1. Society cannot be arranged for the benefits of artists;
2. Without artists civilisation perishes.
I have never yet seen this dilemma solved (there must be a solution), and it is not often that it is honestly discussed.
George Orwell, ‘As I Please’, Tribune, 1944, quoted in Anderson (2006: 186)
Introduction
Arts and culture in Britain are blossoming. Gallery attendances have hit new highs. Museums are enjoying new levels of popularity aided by free admissions in England and Wales. Art Fairs are popping up all over the country reflected by a new desire on a part of the populace to appreciate and collect art. Cultural festivals are everywhere with every serious place wanting to have one or more. Live music is undergoing a renaissance at a time when the ‘music industry’ is feeling sorry for itself, while Book Festivals have replaced the town hall meeting as the place Guardian and Independent readers go to get their intellectual views challenged or reinforced.
Arts and culture is seen as vital to the economy and the nation’s well-being. According to recent estimates the ‘creative industries’ account for 7.3% of GDP, employ 1.8 million people, have the largest creative sector in the EU and relative to GDP probably the largest in the world (Hutton et al, 2007).
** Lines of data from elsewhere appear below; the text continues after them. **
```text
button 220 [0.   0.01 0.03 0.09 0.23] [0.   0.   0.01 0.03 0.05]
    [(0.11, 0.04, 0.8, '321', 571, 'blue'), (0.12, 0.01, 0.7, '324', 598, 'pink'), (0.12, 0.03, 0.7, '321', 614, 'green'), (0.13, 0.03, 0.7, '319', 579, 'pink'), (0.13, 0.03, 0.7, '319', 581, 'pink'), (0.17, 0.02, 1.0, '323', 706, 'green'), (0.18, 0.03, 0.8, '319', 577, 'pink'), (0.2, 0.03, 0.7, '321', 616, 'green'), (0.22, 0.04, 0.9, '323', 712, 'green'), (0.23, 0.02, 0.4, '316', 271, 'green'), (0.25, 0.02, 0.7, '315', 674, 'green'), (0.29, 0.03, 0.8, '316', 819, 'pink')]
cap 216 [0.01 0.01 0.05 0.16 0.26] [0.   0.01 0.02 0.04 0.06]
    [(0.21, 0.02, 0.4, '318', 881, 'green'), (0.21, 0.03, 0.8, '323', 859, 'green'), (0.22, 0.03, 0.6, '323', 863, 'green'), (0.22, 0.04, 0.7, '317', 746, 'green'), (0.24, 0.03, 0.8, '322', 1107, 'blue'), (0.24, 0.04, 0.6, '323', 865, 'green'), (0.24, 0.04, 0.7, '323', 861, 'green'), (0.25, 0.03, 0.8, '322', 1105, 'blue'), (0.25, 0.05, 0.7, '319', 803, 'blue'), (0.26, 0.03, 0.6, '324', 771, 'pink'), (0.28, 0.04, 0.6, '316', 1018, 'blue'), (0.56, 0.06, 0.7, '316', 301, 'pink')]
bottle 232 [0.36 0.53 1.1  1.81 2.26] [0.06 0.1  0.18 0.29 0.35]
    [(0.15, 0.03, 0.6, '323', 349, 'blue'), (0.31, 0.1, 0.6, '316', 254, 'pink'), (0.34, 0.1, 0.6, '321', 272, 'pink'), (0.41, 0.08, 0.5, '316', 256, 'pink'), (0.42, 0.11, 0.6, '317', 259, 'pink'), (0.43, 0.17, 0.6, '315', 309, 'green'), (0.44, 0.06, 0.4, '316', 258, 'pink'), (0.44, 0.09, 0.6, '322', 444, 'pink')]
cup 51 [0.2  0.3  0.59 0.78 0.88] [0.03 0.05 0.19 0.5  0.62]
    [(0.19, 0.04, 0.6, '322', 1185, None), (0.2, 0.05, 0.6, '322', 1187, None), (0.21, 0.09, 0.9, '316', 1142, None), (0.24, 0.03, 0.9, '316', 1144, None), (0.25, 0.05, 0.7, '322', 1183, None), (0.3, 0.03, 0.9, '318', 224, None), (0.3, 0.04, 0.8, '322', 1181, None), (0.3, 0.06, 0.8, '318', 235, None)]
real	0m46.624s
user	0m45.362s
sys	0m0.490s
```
Arts and culture are also seen as increasingly central to how a nation sees itself and how the UK is presented by tourist and cultural agencies. So with arts and culture everywhere and doing record business isn’t it time to celebrate this and New Labour’s achievements in putting arts and culture centrestage?
Culture Shifts: What is Culture?
The words ‘culture’ and ‘cultivation’, derive from the Latin word ‘cultura’, originally meant caring, tending, growing, gardening and how we shape and interact with nature. ‘Culture’ had all sorts of association with an organic view of the world and how we husband and are responsible for planting, feeding and nurturing.
In the 17th century ‘culture’ began to refer to how individuals might ‘develop or improve themselves’ through ‘the training of the body’ or the mind. After this it shifted from the nourishment of individuals to that of society – becoming associated with ‘a general process of social improvement’ (Bennett, 2005: 65) In the 19th and 20th centuries ‘culture’ became interchangeable with ‘civilisation’ and the idea of ‘progress’. This is linked to not just a set of ideas, but to cultural institutions: libraries, museums, concert halls, art galleries, which are held to be custodians of transmuting a certain set of civilising cultural values.
This is the first issue of Renewal devoted to the arts and culture in our fifteen-year existence: both a cause for celebration and caution. In an age where culture seems to be everywhere and central to how we see ourselves, our definitions have shifted significantly over the short period of post-war Britain – aided by a shift in leisure, consumption and entertainment. A previous era of working class politics and culture sustained by trade unions, WEA and self-help groups, a plethora of activities such as reading and writing groups, libraries and theatre and film groups – no longer exists and has been largely forgotten (Rose, 2001).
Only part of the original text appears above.